E em 2015 a Editora Cintra dá seu grande giro. Se nós salvamos do esquecimento autores já consagrados, por que não tirar desse mesmo esquecimento autores de grande qualidade que permanecem inéditos por falta de visibilidade? É o círculo vicioso mais uma vez presente: o autor não é publicado porque é inédito e é inédito porque não é publicado. E, nessa possibilidade de inovar com a publicação digital, publicamos autores como Affonso de Barros que, em seu livro A Batalha, narra a conquista de sua Bahia de forma romanceada e rica, num texto em que revoluções, costumes e figuras do século XVIII estão presentes numa trama heróica e ao mesmo tempo poética nesse autor que faz da palavra escrita uma forma ampla de comunicação, ou Matheus Arcaro que, em contos densos, narra a história de uma humanidade que se procura em Violetas Velhas e Outras Flores.
Na inovação caminha a editora, mas como compreender o presente se não entendemos o passado? Então a Editora Cintra aposta mais uma vez buscando em nossos ancestrais indígenas das diversas etnias, os escritores e ilustradores que até a pouco ignorávamos e ainda estamos aprendendo a apreciar, quando narram suas lendas e histórias em palavras encantatórias como nas rodas que fazem aos finais de tarde nas aldeias para as crianças ouvirem essas histórias contadas pelos mais velhos.
Escritos antigos, contados por escritores mais recentes e ainda pouco conhecidos, embora alguns deles, como Yaguarê Yamã, que recebeu o prêmio White Ravens da Biblioteca de Munique, e Olívio Jekupê, já publicado na Itália, juntamente com outros grandes escritores premiados com o catálogo de Bolonha, sejam escritores de alentadas obras como Escritos Indígenas – uma antologia que a própria Editora Cintra publicou e disponibiliza, abrigada no sítio web da Amazon.com.br.
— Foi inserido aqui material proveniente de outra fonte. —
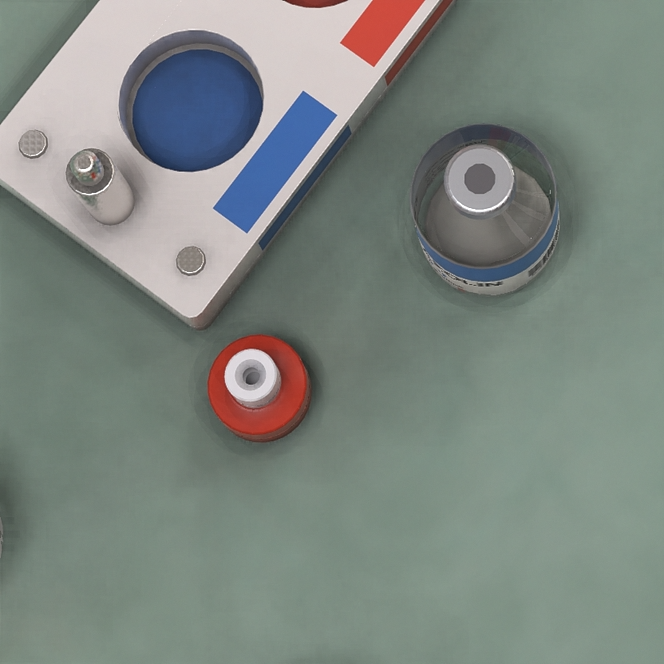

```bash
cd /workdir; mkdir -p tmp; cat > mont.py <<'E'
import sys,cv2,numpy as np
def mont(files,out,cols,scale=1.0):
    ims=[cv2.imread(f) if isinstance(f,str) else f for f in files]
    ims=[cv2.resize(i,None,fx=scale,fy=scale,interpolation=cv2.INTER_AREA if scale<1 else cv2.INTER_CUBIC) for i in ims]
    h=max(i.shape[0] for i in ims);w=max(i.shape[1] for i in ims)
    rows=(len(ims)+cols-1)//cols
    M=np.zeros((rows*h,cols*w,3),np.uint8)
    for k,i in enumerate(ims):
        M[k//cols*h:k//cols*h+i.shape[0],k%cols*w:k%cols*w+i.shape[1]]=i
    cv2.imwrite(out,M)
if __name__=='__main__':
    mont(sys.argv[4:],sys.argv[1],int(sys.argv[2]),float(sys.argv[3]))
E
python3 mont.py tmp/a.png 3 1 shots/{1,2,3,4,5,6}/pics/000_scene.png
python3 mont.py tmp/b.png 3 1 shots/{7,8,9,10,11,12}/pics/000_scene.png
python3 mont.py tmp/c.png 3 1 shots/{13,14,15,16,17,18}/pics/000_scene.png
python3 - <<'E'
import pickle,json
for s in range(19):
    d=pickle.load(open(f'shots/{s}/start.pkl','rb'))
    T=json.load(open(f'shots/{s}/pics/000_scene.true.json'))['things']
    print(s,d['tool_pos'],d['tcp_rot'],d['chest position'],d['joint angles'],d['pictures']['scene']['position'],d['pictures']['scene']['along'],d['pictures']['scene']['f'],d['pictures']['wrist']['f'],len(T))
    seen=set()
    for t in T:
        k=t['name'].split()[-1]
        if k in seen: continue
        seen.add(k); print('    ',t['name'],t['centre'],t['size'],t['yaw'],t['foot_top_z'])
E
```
Mas nem só de queixas vive a literatura brasileira, nem suas editoras, já que pertencendo a esse continente americano, diretamente ligada a uma América Latina riquíssima de grandes nomes, fantásticos escritores, ainda nos reserva boas surpresas como a de ver nossa literatura indígena reconhecida em países como a Costa Rica que em número anterior de sua revista Matérika, através de entendimentos com o escritor Alfonso Peña, publicou esses Escritos Indígenas, uma antologia de vários escritores e ilustradores indígenas, e nos presenteia com a possibilidade de publicar desse mesmo Alfonso Peña o titulo Lábios Pintados de Azul que nos leva às profundezas da podridão humana, nos sombrios corredores do sub-mundo.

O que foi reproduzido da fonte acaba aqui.